Chapter Sixteen
Bahzell Bahnakson stood on the battlements of Hill Guard Castle, gazing off into the distance and worrying. Brandark Brandarkson stood at his left elbow and helped him do it.
“Why do I have the feeling this was a really bad idea?” the Bloody Sword hradani murmured.
“Coming up here?” Bahzell looked down at him and cocked an eyebrow, and Brandark shook his head with a tight grin. It wasn’t raining. In fact, the sun shone bright, and clear blue patches showed through fitful breaks in the clouds. But the blustery wind was much stronger up here on the walls, where no obstacles blocked or abated its power, and both hradanis’ warrior braids blew out behind them.
“No,” Brandark said. He gestured at the road, stretching off to the east. “I meant Tellian’s haring off this way.”
“It’s not as if he’d any other choice, is it now?” Bahzell replied, and Brandark shrugged.
“The fact that something’s the only choice someone has, doesn’t make it a good idea when he does it,” he pointed out. “Especially not when he has as many enemies as Tellian does. I don’t like the thought of his dashing about out there with no more than a score of bodyguards, Bahzell.”
“First, it’s only by the gods’ grace that he’s any bodyguards at allwith him,” Bahzell snorted. “Once Tarith turned up and he’d confirmation of all Leeana had done, he was all for heading out with naught but Hathan beside him. Now that, I’m thinking, is something as most anyone would think was after being a bad idea.”
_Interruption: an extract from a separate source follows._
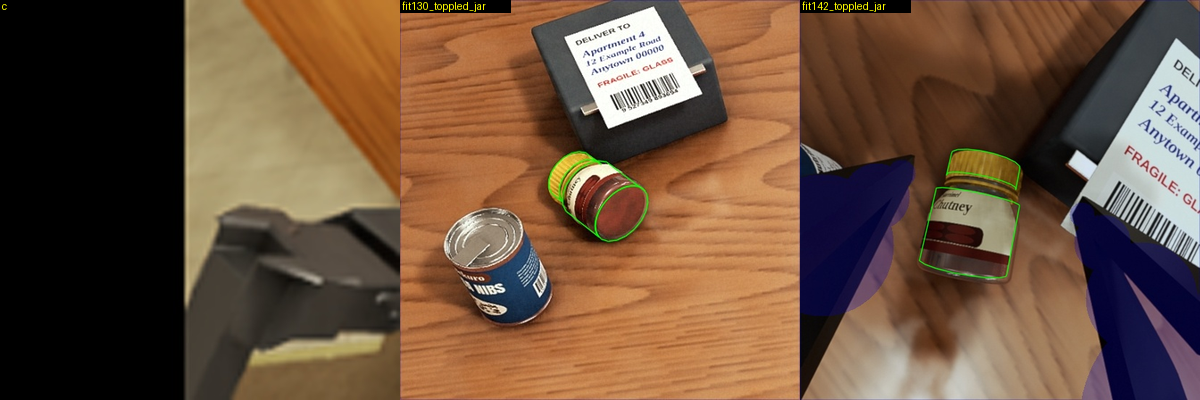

“You know,” Brandark observed, “you’re developing quite a gift for understatement, Bahzell.”
Bahzell only snorted again, louder, but both of them knew he was right. Even Tellian had known that much, although both Hathan and Hanatha had found themselves forced to sit on him—almost literally—before he’d admitted it. That had been harder for Hanatha than for his wind brother, but frantic as she was over her daughter’s safety, she was also the wife of one great noble and the daughter of another. Despite the unmatchable speed with which any wind rider’s courser gifted him, the Lord Warden of the West Riding had no business at all putting himself at risk by gallivanting around the countryside unprotected. It was entirely possible that one of his enemies might be keeping an eye on his comings and goings with an eye towards a quiet little assassination, assuming he was foolish enough to offer an opening, and not even a courser could outrun an arrow. Besides, as Hathan had grimly pointed out, Leeana had stolen enough of a lead that it was unlikely even coursers could overtake her short of her destination, so there was no reason to dash out like reckless fools.
“Second,” Bahzell continued after a moment, “that’s his daughter out there, Brandark. He’s a noble and a ruler, aye. But he’s after being a father before he’s any of those other things.” He shook his head. “He’ll not give over, no matter what.”
“But is that really what’s best for Leeana?” Brandark asked more quietly. Bahzell looked at him again, sharply, and the Bloody Sword shrugged. “I know he loves her, Bahzell. And I know he wants her safely home again. But Leeana’s no fool. Whatever other people may think, you know—and so do her parents—that she didn’t do this on a whim. If she thought it through as carefully as I’m sure she did, perhaps what she’s doing is actually for the best.”
Bahzell grunted. He’d thought the same thing himself as he remembered the pain, and the fear—and not for herself alone, he realized now—in a pair of jade-green eyes. But he knew that even if Tellian had come to the exact same conclusion, it wouldn’t have made any difference to his determination to protect the daughter he loved from the consequences of her own decision.
“It might be you’ve a point,” he said finally. “I’ll not deny I’ve wondered the same. But in Tellian’s boots, I’d make the selfsame choice, and well I know it.” He shook his head again. “It’s a hard thing, Brandark. A hard thing.”
They fell silent again, gazing off into the wind, and wondering what was happening out there beyond the eastern horizon.